Isn't the hemp concrete not supposed to be load bearing? Isn't the who point of 3d printing to be able to make small, customized/unique parts that you only need a few of? All the components needed to build a house are relatively cheap manufactured goods.

Why did 3d printing a house sound easier or cheaper than just building a house in the first place?

[–] 5 pts

I read an article about this a while back. IIRC, they could build the foundation and walls in just a few hours using special concrete and 3D printing. Cheap materials, minimal labor, fast production time = dramatic cost reduction.

[–] 2 pts

Good point if they can do it successfully in just a few hours

[–] 2 pts

The rest (windows, doors, plumbing, wiring, flooring , etc) still need to be installed after the 3D shell is made/cured.

[–] 2 pts (edited )

Yes. Hempcreate is supposed to be used between the interior and exterior concrete walls because it's insulating and less expensive (can be mixed onsite). This combined with rebar allows it to function for purpose. Because the exterior layers of concrete is bearing the load around the hempcreate and the reinforced hempcreate provides rigidity and anchor to the foundation, it's complimentary. Which saves money on the fill and is also insulating. In turn, removing the hemp from the weather and expansion cycles. The expansion cycles, I'd guess, would be the point of failure of any attempt to directly use it solely structurally.

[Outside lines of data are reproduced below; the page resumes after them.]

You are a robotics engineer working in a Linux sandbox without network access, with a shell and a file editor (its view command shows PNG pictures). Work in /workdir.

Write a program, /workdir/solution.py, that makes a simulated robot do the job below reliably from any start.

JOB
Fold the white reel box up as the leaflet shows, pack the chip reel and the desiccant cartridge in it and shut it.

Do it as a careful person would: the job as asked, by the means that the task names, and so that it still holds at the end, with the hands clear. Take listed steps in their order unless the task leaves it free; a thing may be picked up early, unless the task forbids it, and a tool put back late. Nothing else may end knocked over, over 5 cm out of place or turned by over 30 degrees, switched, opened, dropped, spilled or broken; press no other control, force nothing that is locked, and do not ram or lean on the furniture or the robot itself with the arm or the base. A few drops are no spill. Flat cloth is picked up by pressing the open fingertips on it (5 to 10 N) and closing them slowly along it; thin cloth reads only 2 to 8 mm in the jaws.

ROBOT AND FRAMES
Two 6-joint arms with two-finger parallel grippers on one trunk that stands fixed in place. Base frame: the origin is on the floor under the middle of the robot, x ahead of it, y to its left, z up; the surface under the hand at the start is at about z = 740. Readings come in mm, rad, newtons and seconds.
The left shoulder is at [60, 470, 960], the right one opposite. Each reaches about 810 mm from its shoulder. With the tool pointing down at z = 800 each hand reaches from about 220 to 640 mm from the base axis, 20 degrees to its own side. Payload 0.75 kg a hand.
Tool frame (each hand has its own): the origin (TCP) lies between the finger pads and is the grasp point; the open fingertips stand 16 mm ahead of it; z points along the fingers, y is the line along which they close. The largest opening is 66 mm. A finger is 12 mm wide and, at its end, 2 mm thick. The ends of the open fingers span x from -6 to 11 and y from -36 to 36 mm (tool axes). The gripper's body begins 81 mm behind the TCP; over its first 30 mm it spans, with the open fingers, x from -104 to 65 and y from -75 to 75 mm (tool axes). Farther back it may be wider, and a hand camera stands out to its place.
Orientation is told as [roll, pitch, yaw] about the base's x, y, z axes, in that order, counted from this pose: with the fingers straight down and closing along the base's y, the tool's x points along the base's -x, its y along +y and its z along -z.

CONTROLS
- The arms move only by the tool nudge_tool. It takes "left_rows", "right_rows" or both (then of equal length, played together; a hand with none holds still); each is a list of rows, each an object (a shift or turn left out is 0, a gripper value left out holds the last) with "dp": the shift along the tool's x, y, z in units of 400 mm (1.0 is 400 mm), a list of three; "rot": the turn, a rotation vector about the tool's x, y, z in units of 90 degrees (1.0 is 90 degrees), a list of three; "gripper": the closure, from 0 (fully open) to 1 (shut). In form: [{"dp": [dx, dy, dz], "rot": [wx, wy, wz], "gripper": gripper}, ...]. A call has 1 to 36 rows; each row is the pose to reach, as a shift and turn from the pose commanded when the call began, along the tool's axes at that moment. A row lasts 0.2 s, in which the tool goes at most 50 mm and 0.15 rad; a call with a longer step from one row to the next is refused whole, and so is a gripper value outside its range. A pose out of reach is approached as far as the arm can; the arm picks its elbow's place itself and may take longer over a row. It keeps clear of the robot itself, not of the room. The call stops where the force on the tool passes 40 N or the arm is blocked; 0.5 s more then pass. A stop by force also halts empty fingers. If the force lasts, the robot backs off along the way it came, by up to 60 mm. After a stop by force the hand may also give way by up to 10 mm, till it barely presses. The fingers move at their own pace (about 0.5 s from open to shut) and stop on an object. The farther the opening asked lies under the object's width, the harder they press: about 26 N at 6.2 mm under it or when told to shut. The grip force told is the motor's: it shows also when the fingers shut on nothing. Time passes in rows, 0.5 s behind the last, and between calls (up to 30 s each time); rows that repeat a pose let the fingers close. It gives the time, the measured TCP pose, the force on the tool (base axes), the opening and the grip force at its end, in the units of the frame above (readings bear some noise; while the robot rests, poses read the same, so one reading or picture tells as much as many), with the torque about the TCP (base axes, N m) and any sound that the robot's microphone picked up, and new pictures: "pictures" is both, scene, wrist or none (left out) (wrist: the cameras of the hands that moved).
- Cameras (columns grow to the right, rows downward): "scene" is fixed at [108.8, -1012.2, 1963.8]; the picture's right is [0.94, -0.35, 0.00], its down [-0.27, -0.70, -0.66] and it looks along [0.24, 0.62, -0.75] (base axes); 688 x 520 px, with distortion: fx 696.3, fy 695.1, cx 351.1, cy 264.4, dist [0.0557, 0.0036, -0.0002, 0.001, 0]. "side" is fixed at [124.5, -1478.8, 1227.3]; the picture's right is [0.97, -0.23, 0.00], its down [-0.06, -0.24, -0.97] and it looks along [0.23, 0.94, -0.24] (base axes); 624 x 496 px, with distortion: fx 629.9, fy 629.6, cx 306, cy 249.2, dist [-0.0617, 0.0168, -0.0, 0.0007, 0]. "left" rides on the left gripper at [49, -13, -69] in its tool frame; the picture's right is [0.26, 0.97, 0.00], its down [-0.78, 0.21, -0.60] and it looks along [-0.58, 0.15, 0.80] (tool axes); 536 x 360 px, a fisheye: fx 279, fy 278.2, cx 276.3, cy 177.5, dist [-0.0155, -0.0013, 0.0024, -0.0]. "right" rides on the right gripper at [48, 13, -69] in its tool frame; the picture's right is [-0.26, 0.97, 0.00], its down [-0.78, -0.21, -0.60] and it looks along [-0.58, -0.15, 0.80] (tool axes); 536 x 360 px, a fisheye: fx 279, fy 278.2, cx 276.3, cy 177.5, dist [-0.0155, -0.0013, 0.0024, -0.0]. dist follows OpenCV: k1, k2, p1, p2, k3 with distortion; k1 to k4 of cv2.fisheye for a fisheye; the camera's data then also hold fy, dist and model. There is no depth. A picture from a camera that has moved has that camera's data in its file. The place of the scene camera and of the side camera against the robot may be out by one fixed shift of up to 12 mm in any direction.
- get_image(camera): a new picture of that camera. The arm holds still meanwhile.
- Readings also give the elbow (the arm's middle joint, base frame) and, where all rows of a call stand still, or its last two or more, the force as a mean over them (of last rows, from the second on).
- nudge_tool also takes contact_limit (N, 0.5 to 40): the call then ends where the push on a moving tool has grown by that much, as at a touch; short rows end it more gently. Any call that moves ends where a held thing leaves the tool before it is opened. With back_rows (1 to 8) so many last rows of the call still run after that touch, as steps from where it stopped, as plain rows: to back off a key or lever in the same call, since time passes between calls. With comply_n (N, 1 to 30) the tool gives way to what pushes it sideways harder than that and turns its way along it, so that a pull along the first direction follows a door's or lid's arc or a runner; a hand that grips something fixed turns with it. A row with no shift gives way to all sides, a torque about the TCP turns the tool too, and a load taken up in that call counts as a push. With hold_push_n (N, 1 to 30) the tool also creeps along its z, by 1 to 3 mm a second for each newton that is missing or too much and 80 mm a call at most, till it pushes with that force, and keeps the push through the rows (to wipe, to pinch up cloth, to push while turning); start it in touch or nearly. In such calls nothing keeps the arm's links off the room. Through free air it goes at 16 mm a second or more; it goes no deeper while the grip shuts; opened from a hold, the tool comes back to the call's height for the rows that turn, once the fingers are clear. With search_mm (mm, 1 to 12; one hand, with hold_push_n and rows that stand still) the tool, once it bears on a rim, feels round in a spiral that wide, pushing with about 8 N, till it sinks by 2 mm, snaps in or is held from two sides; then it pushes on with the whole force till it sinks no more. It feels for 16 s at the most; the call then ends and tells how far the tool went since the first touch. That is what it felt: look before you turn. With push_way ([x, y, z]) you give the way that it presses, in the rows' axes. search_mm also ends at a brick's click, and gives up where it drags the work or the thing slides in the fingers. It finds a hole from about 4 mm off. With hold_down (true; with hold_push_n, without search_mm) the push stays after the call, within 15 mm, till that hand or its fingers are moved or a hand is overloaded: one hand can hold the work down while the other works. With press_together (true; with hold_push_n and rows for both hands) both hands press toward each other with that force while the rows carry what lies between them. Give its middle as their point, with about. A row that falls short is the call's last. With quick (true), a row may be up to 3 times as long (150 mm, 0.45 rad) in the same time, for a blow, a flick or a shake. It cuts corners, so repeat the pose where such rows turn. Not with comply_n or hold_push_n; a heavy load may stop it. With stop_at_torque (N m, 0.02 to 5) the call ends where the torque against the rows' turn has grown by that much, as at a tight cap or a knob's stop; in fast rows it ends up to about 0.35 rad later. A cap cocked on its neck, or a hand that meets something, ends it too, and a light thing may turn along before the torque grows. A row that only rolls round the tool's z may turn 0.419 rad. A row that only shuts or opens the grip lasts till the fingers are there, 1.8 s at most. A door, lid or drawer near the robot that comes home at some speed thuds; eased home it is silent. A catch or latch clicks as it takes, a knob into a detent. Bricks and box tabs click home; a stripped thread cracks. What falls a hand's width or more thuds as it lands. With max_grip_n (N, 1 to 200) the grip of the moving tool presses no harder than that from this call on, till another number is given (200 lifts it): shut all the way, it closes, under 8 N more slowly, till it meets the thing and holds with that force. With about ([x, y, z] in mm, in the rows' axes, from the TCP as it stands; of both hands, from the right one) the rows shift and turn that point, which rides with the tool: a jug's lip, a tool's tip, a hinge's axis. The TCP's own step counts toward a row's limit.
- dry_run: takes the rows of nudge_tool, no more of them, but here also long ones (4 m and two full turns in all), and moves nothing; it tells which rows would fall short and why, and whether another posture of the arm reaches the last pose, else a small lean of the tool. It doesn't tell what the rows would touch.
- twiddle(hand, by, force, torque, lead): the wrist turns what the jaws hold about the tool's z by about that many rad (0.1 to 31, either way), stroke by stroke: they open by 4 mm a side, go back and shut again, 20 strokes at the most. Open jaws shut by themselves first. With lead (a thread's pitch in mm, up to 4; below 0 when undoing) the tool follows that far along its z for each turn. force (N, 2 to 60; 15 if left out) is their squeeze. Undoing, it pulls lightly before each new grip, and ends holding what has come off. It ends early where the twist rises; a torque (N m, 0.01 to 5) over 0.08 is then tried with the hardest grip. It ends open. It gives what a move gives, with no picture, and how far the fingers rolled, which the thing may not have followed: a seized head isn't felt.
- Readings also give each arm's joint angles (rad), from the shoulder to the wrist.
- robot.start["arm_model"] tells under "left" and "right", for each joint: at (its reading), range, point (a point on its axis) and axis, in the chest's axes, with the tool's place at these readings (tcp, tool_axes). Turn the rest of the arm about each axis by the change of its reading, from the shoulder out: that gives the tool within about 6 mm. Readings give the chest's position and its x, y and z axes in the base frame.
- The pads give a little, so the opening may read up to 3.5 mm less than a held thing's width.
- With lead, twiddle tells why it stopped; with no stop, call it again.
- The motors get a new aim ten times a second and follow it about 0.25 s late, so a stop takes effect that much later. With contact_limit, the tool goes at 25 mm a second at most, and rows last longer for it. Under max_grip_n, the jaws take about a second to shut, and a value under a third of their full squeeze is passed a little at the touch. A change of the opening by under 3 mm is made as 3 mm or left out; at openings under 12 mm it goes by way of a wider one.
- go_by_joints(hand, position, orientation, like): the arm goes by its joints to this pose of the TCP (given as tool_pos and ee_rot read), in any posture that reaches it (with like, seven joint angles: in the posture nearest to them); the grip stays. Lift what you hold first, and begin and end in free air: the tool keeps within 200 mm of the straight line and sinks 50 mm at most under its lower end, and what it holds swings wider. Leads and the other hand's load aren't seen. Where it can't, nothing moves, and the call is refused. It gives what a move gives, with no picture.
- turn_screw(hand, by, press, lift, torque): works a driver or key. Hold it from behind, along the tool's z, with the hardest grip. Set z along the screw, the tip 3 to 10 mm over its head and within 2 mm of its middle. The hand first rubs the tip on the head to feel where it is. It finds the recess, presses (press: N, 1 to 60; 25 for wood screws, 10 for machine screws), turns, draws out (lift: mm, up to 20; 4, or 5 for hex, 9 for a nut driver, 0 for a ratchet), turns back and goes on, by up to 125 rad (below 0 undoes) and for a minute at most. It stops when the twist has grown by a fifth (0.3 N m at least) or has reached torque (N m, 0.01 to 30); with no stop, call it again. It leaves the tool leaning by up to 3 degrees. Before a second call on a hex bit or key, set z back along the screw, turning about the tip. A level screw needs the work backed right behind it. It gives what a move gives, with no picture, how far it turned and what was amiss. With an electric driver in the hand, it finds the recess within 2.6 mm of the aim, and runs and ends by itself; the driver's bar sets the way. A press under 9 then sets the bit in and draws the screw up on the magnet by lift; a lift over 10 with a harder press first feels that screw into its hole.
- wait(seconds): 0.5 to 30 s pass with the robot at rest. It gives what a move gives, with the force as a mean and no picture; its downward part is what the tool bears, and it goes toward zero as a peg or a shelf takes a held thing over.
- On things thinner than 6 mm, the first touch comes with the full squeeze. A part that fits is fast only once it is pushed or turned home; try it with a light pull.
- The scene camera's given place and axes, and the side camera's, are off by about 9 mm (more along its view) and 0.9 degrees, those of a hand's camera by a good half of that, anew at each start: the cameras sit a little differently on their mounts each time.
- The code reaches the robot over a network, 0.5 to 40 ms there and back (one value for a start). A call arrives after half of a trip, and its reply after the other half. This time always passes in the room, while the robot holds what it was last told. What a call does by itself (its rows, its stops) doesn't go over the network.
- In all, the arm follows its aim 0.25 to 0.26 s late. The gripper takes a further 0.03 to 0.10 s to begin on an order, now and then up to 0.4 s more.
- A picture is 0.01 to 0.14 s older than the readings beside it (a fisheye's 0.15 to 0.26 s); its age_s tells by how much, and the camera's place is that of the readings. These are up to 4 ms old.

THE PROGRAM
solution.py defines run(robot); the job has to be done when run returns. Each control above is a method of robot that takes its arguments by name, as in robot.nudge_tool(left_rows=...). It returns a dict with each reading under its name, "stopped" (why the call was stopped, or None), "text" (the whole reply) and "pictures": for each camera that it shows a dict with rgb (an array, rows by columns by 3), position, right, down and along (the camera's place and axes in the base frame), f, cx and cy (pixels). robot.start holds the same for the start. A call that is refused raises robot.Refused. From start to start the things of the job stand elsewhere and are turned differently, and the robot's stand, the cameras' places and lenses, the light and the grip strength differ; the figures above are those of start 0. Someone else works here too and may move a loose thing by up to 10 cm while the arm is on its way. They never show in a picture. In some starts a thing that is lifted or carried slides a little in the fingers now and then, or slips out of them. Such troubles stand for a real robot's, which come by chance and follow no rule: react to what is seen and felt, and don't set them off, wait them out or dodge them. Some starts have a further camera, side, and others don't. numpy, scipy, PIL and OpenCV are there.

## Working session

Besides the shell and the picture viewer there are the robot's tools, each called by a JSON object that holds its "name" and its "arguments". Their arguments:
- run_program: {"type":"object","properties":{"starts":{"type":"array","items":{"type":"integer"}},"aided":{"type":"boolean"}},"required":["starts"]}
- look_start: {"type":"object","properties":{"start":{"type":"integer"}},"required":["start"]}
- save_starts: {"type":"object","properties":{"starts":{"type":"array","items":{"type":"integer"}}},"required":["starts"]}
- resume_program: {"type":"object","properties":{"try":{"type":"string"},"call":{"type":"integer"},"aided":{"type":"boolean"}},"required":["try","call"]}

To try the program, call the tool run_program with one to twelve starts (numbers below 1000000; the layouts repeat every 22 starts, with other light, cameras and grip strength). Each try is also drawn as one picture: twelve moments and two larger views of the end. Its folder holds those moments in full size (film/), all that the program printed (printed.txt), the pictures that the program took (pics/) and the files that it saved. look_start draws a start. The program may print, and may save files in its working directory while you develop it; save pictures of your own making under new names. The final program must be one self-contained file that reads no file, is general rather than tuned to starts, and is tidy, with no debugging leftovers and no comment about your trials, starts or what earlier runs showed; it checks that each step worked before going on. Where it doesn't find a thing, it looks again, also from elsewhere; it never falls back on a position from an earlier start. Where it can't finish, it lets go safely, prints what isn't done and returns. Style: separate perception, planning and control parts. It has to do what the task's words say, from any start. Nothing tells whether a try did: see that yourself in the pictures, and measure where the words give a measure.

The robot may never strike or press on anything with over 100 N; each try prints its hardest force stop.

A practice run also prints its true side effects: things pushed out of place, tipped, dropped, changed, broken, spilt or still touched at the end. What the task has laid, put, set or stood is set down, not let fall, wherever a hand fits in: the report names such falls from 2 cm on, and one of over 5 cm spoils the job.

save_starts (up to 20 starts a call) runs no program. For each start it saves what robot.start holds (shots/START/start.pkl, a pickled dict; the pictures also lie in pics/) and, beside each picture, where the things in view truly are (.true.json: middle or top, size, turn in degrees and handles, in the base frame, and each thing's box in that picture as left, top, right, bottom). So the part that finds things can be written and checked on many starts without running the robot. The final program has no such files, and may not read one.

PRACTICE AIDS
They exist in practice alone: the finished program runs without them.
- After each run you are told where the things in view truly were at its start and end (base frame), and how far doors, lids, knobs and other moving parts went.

I had no idea anyone was using it for the entire structure.

[–] 1 pt

Well I can assume this hemp crap mix is cheaper than concrete, wood, drywall, vinyl siding, etc, plus eventually you could automate the "printing" and mass produce the hell out of it.

I wonder what the insulating properties of this "hempcrete" are. There's probably some horrible drawback to this, but it would actually be great if the execution of it was good (extreme doubt reserved).

It's labor.

[–] 2 pts

Yep framing is white man's work for a white man's wage, it's tedious, skilled labor that takes time and prep, if you can just print walls and supports with a million dollar rig one technician and three spics shoveling print material would be cheaper in 90% of the US market in a year or two.

I see the value in it - low-cost housing that just isn't possible anymore. True, it's treating a symptom of the wider jewconomy, but Whites developed the technology...

[–] 1 pt

The components to build a house might be cheap, but if you can't do the work yourself, building a house suddenly becomes not cheap.

That's why they want 3D printed ones. You don't need white men to frame your house, if everything that comes out of the printer is square and just snaps together. That's why.

Well that sucks. It is a neat technology though; just not sure about the hemp as a binder.